Какое-то ожидание волнует меня. Мне кажется, что вот из-за угла, где над кружком зеленого снега качается фонарь, вдруг вывалит мне навстречу шумная гурьба молодых людей в распахнутых шинелях и шубах. Они устали от споров. В дымной комнате, которую они только что покинули, на смятой скатерти стаканы недопитого остывшего чая, в них утомленно плавают окурки. Молодые люди шире распахивают шинели, облизывают пересохшие губы, жадно глотают морозный воздух, — он плотен, как снег, и так же тает во рту.
Мне кажется, я узнаю их: длинные вьющиеся волосы одного, впалые, желтые щеки другого, высокий лоб третьего. Я хочу броситься к ним и, содрав с головы кепку, сказать:
— Здравствуйте! Я вас знаю. Мы все знаем вас.
Но я подхожу к фонарю, который качается над кружком зеленого света, и никто не выходит мне навстречу. Мне кажется теперь, что я брожу по литературному кладбищу. Улицы и переулки лежат, как могильные плиты. Я, щурясь, читаю высеченные на них имена: Герцена, Белинского, Грановского, Огарева, Станкевича. Они лежат здесь, рядом. Это была прекрасная молодежь.
Парня же я встретил днем на Советской площади. Он прошел мимо меня, бросив равнодушный взгляд прищуренных близоруких глаз. А я остановился и застыл.
«Стой!» — чуть было не крикнул я.
И вдруг усомнился: он ли? Я знал, кого мне напоминает парень: двадцать второй год, «коммуну номер раз», Бенца — Бенцмана.
Бенц вспомнился мне в странном виде: босиком, без всяких признаков рубахи, в подштанниках, подвороченных выше колен, и в зеленой кепке с огромным козырьком, который все-таки не закрывал всего Бенцова носа, ибо нос его был вне конкуренции.

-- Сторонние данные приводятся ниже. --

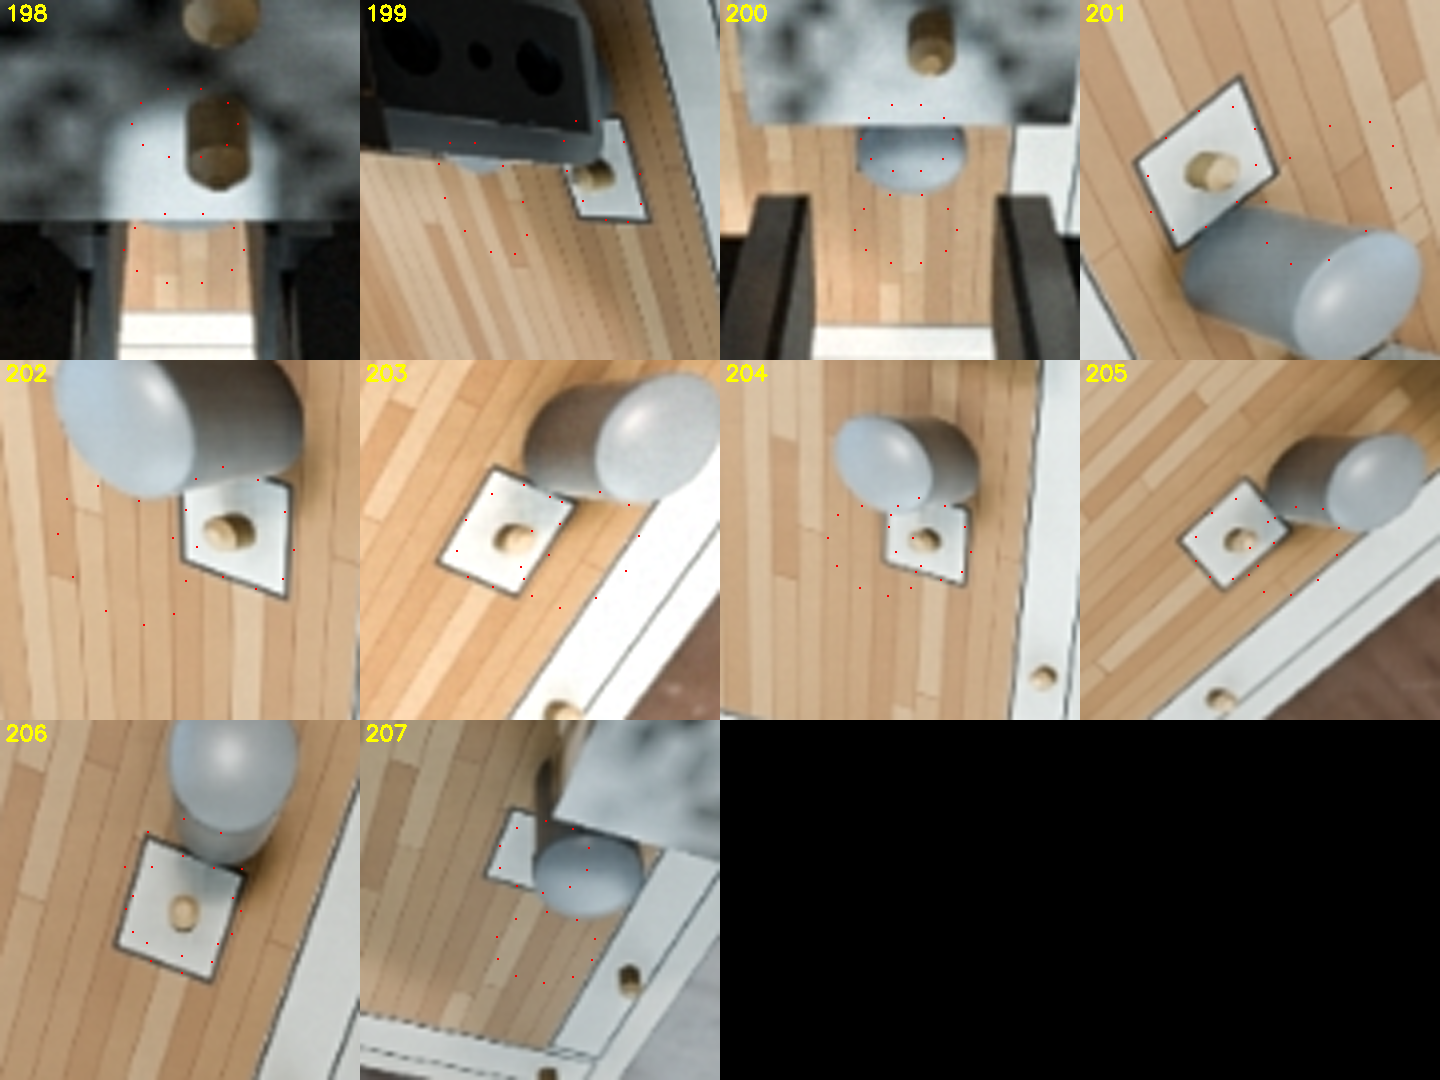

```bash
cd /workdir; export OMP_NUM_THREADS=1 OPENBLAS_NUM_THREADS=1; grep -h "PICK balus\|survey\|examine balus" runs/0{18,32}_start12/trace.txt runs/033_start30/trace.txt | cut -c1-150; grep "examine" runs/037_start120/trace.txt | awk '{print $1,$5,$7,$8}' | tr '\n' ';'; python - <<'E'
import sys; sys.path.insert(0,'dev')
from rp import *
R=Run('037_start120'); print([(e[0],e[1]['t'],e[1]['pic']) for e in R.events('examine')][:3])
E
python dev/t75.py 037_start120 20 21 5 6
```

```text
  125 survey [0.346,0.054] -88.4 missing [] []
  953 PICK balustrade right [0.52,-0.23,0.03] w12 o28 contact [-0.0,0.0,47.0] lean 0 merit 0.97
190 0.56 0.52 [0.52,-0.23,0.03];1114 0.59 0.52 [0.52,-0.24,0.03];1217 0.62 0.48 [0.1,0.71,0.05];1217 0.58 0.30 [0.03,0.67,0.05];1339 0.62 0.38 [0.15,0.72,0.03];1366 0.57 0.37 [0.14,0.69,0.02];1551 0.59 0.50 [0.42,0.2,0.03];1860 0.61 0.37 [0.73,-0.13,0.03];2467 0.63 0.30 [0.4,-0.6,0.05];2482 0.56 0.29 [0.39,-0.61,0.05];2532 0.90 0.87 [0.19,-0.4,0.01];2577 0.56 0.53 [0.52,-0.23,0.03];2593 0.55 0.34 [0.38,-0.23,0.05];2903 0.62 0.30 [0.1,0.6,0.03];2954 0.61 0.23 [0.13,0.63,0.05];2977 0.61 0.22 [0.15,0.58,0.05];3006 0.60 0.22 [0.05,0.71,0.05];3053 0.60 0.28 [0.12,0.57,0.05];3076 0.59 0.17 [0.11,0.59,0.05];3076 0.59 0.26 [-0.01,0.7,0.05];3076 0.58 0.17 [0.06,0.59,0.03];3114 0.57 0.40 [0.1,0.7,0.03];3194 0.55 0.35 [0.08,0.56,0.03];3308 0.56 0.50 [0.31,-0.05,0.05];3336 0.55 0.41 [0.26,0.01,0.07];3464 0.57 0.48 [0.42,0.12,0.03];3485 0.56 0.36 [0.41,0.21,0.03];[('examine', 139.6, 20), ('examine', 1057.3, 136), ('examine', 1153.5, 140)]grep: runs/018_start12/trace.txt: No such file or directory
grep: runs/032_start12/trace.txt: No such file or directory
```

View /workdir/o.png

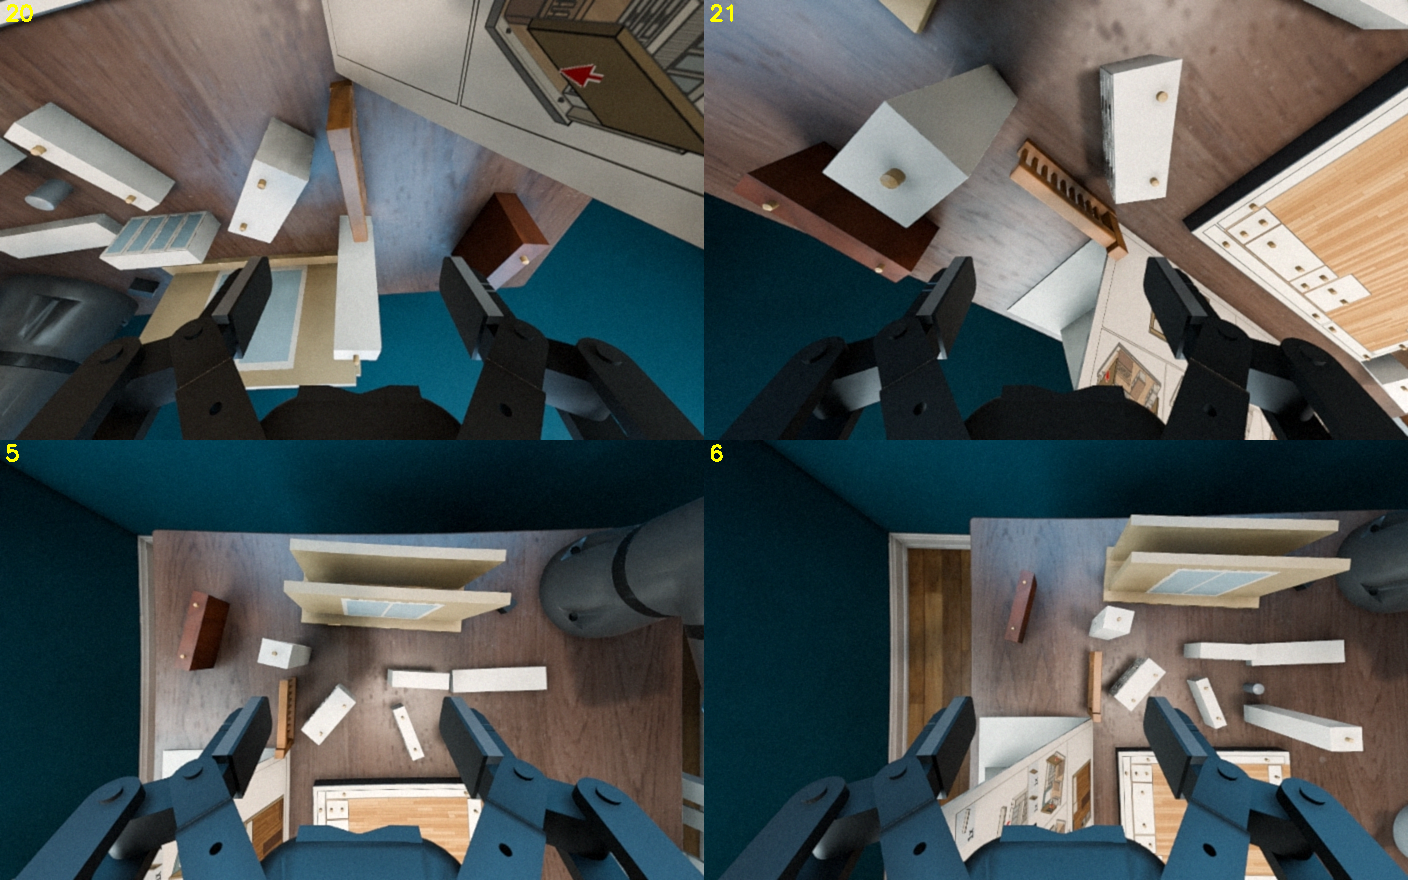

Бенца я помню худощавым порывистым парнем, с вечно вытянутой вперед головой; долгошеий, он был похож на аиста.
Этот же парень шел, раскачиваясь, уверенно размахивая чемоданчиком; парень был полноват, даже рыхловат, пожалуй. Москвошвеевский костюм туго сидел на нем. Так и казалось: костюм потрескивает, а пуговицы стонут. И нос у пария был не большой, а в меру. Мясистый этакий, хороший, подходящий нос. Нет, это не Бенц!
Так и шли впереди меня эти два образа: Бенцмана-аиста в подвороченных подштанниках и рыхлого парня с кожаным чемоданчиком в руках. Оба эти образа шли рядом, как знакомые, но не близкие люди, не сливались вместе, не обгоняли и не заслоняли друг друга.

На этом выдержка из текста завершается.